Figure 6. On-state characteristic of a diode diverters
TIGBT. Pitch = 6µm. VG = 15V.

 

Figure 7. Ratio of diverter to anode current for a diode
diverter TIGBT. Pitch = 6µm. VG = 15V.

Figure 7 shows, that the ratio of the diverter to anode current increases to a value of about 0.27. This leads to a much higher latch-up immunity of this device structure.

Furthermore, the diode lamps the potential inside the diverter region,which in turn limits the voltage drop across the inversion channel inside the MOS-part of the TIGBT. This leads to the desirable saturation-like behavior of the anode current at anode voltages beyond 2V.

 

Safe Operating Area

The reverse biased safe operating area (RBSOA) has been evaluated from simulations using the circuit shown in Figure 8. The diode and TIGBT were made as a single connected device structure in DevEdit allowing simulations to be run using only ATLAS. Common electrodes were defined in DevEdit to specify the connectivity.

 

Figure 8. Circuit for RBSOA simulation.

 

The current source represents a snubberless inductive load, and the gate voltage is switched from 15V to 0V within 10ns.

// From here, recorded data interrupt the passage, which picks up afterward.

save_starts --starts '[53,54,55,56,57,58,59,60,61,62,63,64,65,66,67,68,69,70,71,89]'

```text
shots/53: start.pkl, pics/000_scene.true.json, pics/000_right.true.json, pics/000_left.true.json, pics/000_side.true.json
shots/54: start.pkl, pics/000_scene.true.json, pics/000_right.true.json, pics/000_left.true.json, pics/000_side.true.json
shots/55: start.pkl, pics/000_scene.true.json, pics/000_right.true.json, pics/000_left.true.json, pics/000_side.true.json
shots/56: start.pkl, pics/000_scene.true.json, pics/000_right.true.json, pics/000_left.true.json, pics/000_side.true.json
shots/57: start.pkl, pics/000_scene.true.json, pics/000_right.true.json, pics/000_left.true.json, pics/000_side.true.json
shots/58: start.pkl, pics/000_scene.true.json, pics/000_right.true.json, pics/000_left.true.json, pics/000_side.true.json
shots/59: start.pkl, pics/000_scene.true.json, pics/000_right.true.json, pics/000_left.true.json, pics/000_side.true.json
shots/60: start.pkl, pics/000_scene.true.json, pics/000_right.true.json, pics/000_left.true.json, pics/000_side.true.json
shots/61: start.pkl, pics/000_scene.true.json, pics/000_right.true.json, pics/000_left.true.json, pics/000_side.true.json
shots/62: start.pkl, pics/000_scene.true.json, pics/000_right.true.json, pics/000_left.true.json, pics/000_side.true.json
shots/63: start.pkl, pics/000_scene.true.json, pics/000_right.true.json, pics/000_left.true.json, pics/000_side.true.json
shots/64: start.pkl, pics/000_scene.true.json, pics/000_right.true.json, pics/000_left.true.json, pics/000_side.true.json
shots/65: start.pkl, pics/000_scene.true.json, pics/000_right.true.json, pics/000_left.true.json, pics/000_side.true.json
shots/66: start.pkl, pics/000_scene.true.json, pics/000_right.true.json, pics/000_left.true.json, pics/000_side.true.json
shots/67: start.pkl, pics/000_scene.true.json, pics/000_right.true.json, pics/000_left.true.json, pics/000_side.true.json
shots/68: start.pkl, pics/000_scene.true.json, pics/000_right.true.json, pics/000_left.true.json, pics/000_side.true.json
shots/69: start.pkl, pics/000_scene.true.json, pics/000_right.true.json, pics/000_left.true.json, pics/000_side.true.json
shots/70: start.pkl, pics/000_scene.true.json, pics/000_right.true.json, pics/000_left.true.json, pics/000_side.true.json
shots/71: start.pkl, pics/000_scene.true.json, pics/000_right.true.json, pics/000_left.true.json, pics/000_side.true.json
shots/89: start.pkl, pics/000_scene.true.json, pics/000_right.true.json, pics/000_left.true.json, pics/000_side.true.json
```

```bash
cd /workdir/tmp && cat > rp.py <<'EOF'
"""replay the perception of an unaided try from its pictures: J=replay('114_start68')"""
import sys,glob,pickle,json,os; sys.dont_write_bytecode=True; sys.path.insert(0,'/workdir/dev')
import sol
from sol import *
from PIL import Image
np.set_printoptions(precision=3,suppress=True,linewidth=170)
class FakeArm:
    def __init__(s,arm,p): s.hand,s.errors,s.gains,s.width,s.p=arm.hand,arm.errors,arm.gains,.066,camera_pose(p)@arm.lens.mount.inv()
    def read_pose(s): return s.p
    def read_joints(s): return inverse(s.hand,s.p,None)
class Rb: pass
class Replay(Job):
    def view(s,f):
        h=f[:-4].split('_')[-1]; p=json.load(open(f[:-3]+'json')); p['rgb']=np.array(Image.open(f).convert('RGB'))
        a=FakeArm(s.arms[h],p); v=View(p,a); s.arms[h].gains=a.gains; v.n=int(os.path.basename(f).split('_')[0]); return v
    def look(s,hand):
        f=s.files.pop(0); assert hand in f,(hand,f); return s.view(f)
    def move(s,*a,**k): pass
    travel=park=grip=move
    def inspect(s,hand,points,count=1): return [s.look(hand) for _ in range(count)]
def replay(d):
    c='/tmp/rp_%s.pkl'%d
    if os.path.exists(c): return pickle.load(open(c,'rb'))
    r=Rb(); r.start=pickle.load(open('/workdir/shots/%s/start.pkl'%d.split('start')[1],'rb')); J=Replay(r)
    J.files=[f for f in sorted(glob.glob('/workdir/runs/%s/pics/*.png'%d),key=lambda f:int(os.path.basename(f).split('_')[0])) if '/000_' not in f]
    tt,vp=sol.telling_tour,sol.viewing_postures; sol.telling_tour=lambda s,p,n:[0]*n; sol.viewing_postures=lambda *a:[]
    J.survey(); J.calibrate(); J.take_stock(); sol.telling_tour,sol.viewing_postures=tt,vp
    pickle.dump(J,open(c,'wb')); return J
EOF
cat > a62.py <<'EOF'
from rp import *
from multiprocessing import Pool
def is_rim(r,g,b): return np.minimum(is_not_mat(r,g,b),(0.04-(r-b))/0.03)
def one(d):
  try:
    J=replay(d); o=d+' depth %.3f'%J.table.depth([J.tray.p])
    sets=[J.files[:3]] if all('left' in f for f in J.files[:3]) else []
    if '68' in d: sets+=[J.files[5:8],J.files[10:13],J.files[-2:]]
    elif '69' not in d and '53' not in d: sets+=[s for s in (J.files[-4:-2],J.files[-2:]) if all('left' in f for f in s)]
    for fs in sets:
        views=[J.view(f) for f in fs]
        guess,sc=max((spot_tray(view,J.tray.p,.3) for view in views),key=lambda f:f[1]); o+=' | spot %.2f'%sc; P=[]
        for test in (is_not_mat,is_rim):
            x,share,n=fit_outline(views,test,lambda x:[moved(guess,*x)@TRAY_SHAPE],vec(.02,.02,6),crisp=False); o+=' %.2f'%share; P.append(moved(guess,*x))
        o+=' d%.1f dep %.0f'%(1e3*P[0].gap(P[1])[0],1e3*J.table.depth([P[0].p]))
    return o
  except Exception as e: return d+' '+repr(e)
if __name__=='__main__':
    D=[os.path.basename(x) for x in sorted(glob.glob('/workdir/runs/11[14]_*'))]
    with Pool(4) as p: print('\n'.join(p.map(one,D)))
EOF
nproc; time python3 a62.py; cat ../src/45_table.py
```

To avoid excessive computational effort, the heat transfer equation available in ATLAS/Giga has been neglected. Instead, to take into account self-heating effects and worst case ambient temperatures, a global device temperature of 150oC was set in the simulations using the model statement. Varying the clamp voltage and computing the associated maximum turn-off current density yields the RBSOA. Two physical mechanisms are responsible for the RBSOA of the TIGBT. At lower clamp voltages the latch-up of the inherent parasitic thyristor limits the gate-controlled current turn-off capability and at higher voltages the dynamical avalanche leads to a breakdown of the device. The dynamic latch-up current density of the conventional TIGBT at lower clamp voltages is about 1300A/cm, which is roughly one third of the stationary latch-up current (Figure 9.) This can be explained as follows: After the removal of the inversion channel, the whole applied current must be carried by holes flowing into the p-base. Taking into account a typical common emitter current gain of the p+/n-drift/p-base transistor of 0.5, it is obvious that the hole current increases during inductive switching by a factor of 3, what results in a regenerative triggering of the parasitic thyristor at lower anode currents, accordingly.

 

Figure 9. RBSOA of a conventional TIGBT and a
diode diverters TIGBT @ 180C.

 

In contrast, the diode diverter TIGBT exhibits a dynamic latch-up current density of about 9000A/cm. The pn-diode clamps the diverter voltage near to the cathode voltage which modifies the internal potential distribution and leads to a large diverter current and a rather small hole cathode current, as shown in Figure 10. Within the first 10ns, the anode voltage increases to about 7.5V and the diverter diodes having a low differential resistance takes over the hole current. After 25ns, the anode voltage overrides the clamp voltage(100V) and the clamp diode starts to conduct the applied current.At very high clamp voltages the conventional TIGBT and the diode diverter TIGBT reveal the same RBSOA limit imposed by the dynamic avalanche.

 

Figure 10. First phase of clamped inductive turn-off of a
diode diverter TIGBT @ 150oC IA = 1670A/cm, VG = 100V.

 

Conclusion

All the simulated TIGBT-structures exhibit excellent on-state characteristics. The on-state voltage drop for a given current density decreases neatly linearly even for cell-pitches down to 6mm.The introduction of a p+-diverter region below the trench effectively reduces the maximum electric field inside the gate-oxide to 0.1MV/cm at 600V blocking voltage providing increased reliability. ATLAS simulations were used to compare resistor and diode diverters to the conventional TIGBT device in terms of on-state characteristics and safe operating area. Studies of latch up immunity showed the diode diverter to be the preferred device design.